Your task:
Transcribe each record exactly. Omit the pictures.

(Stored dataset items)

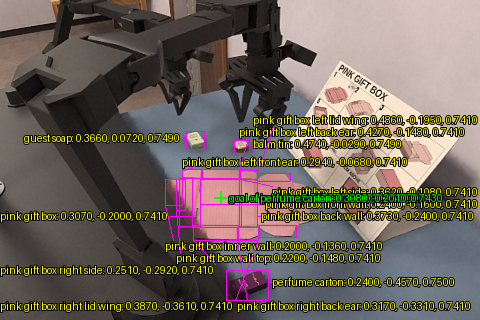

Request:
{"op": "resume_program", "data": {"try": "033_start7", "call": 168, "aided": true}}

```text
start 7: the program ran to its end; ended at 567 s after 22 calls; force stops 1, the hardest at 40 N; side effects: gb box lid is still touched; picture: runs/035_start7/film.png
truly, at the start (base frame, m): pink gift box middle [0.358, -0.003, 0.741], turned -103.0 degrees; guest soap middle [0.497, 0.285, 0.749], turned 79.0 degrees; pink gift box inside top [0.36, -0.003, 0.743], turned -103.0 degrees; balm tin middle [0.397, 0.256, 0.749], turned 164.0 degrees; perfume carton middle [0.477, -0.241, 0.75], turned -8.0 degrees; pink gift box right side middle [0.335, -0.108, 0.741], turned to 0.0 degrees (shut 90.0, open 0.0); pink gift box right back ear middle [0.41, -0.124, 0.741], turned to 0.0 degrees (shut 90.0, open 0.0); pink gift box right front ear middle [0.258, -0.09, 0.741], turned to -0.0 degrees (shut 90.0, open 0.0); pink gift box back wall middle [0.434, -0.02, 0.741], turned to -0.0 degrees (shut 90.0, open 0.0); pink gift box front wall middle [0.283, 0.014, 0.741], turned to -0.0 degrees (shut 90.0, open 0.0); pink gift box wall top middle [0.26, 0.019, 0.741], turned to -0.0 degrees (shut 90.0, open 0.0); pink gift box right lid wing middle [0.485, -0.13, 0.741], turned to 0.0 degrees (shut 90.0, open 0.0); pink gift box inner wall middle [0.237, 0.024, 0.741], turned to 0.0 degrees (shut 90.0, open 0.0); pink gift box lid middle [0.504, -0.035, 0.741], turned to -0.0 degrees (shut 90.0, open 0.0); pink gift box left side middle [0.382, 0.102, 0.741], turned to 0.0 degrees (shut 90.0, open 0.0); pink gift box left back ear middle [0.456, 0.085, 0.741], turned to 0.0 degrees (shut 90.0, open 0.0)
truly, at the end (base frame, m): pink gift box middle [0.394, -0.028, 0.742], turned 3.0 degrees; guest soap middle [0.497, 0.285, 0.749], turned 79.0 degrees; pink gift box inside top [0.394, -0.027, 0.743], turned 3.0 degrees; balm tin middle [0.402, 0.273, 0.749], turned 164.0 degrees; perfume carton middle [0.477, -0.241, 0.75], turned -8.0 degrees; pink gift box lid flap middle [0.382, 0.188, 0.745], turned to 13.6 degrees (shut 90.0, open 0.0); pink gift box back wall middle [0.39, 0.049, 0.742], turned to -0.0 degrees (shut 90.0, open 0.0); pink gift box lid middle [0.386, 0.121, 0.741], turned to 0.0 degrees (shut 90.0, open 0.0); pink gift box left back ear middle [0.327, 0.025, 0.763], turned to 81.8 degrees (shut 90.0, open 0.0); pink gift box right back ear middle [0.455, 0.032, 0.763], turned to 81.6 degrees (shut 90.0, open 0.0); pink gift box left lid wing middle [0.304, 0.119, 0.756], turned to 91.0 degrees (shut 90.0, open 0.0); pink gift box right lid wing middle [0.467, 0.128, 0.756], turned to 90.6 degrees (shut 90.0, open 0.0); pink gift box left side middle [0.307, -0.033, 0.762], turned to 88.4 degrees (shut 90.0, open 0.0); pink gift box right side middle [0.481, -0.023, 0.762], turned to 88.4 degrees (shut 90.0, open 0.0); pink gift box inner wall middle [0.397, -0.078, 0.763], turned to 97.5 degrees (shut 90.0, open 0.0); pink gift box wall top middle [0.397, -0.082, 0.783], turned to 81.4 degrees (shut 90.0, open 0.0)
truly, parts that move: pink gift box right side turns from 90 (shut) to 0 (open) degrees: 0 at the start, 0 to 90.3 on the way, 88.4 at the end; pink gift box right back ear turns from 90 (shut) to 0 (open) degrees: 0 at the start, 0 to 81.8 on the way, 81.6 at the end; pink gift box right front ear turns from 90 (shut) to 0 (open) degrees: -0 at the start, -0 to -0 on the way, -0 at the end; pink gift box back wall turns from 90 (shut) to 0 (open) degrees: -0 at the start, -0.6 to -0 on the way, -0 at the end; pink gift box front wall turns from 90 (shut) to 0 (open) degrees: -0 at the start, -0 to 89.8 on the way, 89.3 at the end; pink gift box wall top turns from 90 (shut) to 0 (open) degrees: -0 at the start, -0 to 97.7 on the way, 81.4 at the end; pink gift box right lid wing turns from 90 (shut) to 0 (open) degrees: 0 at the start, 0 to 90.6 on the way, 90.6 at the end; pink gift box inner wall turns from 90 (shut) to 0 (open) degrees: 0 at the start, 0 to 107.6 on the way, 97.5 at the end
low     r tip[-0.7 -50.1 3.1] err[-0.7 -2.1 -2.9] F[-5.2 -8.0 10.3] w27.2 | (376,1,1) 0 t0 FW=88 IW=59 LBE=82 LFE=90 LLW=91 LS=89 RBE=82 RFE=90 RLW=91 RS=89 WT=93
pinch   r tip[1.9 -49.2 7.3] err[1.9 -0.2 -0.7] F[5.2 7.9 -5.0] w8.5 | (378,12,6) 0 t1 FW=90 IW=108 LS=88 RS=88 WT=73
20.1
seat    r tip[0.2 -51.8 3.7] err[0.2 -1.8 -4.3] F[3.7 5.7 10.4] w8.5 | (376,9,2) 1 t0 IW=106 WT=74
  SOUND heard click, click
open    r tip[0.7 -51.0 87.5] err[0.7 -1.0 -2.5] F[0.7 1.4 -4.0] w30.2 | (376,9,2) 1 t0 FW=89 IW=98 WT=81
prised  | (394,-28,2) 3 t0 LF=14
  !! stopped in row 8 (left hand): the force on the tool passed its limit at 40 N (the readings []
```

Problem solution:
Request:
{"op": "resume_program", "data": {"try": "033_start7", "call": 168, "aided": true}}

```text
start 7: the program ran to its end; ended at 567 s after 22 calls; force stops 1, the hardest at 40 N; side effects: gb box lid is still touched; picture: runs/035_start7/film.png
truly, at the start (base frame, m): pink gift box middle [0.358, -0.003, 0.741], turned -103.0 degrees; guest soap middle [0.497, 0.285, 0.749], turned 79.0 degrees; pink gift box inside top [0.36, -0.003, 0.743], turned -103.0 degrees; balm tin middle [0.397, 0.256, 0.749], turned 164.0 degrees; perfume carton middle [0.477, -0.241, 0.75], turned -8.0 degrees; pink gift box right side middle [0.335, -0.108, 0.741], turned to 0.0 degrees (shut 90.0, open 0.0); pink gift box right back ear middle [0.41, -0.124, 0.741], turned to 0.0 degrees (shut 90.0, open 0.0); pink gift box right front ear middle [0.258, -0.09, 0.741], turned to -0.0 degrees (shut 90.0, open 0.0); pink gift box back wall middle [0.434, -0.02, 0.741], turned to -0.0 degrees (shut 90.0, open 0.0); pink gift box front wall middle [0.283, 0.014, 0.741], turned to -0.0 degrees (shut 90.0, open 0.0); pink gift box wall top middle [0.26, 0.019, 0.741], turned to -0.0 degrees (shut 90.0, open 0.0); pink gift box right lid wing middle [0.485, -0.13, 0.741], turned to 0.0 degrees (shut 90.0, open 0.0); pink gift box inner wall middle [0.237, 0.024, 0.741], turned to 0.0 degrees (shut 90.0, open 0.0); pink gift box lid middle [0.504, -0.035, 0.741], turned to -0.0 degrees (shut 90.0, open 0.0); pink gift box left side middle [0.382, 0.102, 0.741], turned to 0.0 degrees (shut 90.0, open 0.0); pink gift box left back ear middle [0.456, 0.085, 0.741], turned to 0.0 degrees (shut 90.0, open 0.0)
truly, at the end (base frame, m): pink gift box middle [0.394, -0.028, 0.742], turned 3.0 degrees; guest soap middle [0.497, 0.285, 0.749], turned 79.0 degrees; pink gift box inside top [0.394, -0.027, 0.743], turned 3.0 degrees; balm tin middle [0.402, 0.273, 0.749], turned 164.0 degrees; perfume carton middle [0.477, -0.241, 0.75], turned -8.0 degrees; pink gift box lid flap middle [0.382, 0.188, 0.745], turned to 13.6 degrees (shut 90.0, open 0.0); pink gift box back wall middle [0.39, 0.049, 0.742], turned to -0.0 degrees (shut 90.0, open 0.0); pink gift box lid middle [0.386, 0.121, 0.741], turned to 0.0 degrees (shut 90.0, open 0.0); pink gift box left back ear middle [0.327, 0.025, 0.763], turned to 81.8 degrees (shut 90.0, open 0.0); pink gift box right back ear middle [0.455, 0.032, 0.763], turned to 81.6 degrees (shut 90.0, open 0.0); pink gift box left lid wing middle [0.304, 0.119, 0.756], turned to 91.0 degrees (shut 90.0, open 0.0); pink gift box right lid wing middle [0.467, 0.128, 0.756], turned to 90.6 degrees (shut 90.0, open 0.0); pink gift box left side middle [0.307, -0.033, 0.762], turned to 88.4 degrees (shut 90.0, open 0.0); pink gift box right side middle [0.481, -0.023, 0.762], turned to 88.4 degrees (shut 90.0, open 0.0); pink gift box inner wall middle [0.397, -0.078, 0.763], turned to 97.5 degrees (shut 90.0, open 0.0); pink gift box wall top middle [0.397, -0.082, 0.783], turned to 81.4 degrees (shut 90.0, open 0.0)
truly, parts that move: pink gift box right side turns from 90 (shut) to 0 (open) degrees: 0 at the start, 0 to 90.3 on the way, 88.4 at the end; pink gift box right back ear turns from 90 (shut) to 0 (open) degrees: 0 at the start, 0 to 81.8 on the way, 81.6 at the end; pink gift box right front ear turns from 90 (shut) to 0 (open) degrees: -0 at the start, -0 to -0 on the way, -0 at the end; pink gift box back wall turns from 90 (shut) to 0 (open) degrees: -0 at the start, -0.6 to -0 on the way, -0 at the end; pink gift box front wall turns from 90 (shut) to 0 (open) degrees: -0 at the start, -0 to 89.8 on the way, 89.3 at the end; pink gift box wall top turns from 90 (shut) to 0 (open) degrees: -0 at the start, -0 to 97.7 on the way, 81.4 at the end; pink gift box right lid wing turns from 90 (shut) to 0 (open) degrees: 0 at the start, 0 to 90.6 on the way, 90.6 at the end; pink gift box inner wall turns from 90 (shut) to 0 (open) degrees: 0 at the start, 0 to 107.6 on the way, 97.5 at the end
low     r tip[-0.7 -50.1 3.1] err[-0.7 -2.1 -2.9] F[-5.2 -8.0 10.3] w27.2 | (376,1,1) 0 t0 FW=88 IW=59 LBE=82 LFE=90 LLW=91 LS=89 RBE=82 RFE=90 RLW=91 RS=89 WT=93
pinch   r tip[1.9 -49.2 7.3] err[1.9 -0.2 -0.7] F[5.2 7.9 -5.0] w8.5 | (378,12,6) 0 t1 FW=90 IW=108 LS=88 RS=88 WT=73
20.1
seat    r tip[0.2 -51.8 3.7] err[0.2 -1.8 -4.3] F[3.7 5.7 10.4] w8.5 | (376,9,2) 1 t0 IW=106 WT=74
  SOUND heard click, click
open    r tip[0.7 -51.0 87.5] err[0.7 -1.0 -2.5] F[0.7 1.4 -4.0] w30.2 | (376,9,2) 1 t0 FW=89 IW=98 WT=81
prised  | (394,-28,2) 3 t0 LF=14
  !! stopped in row 8 (left hand): the force on the tool passed its limit at 40 N (the readings []
```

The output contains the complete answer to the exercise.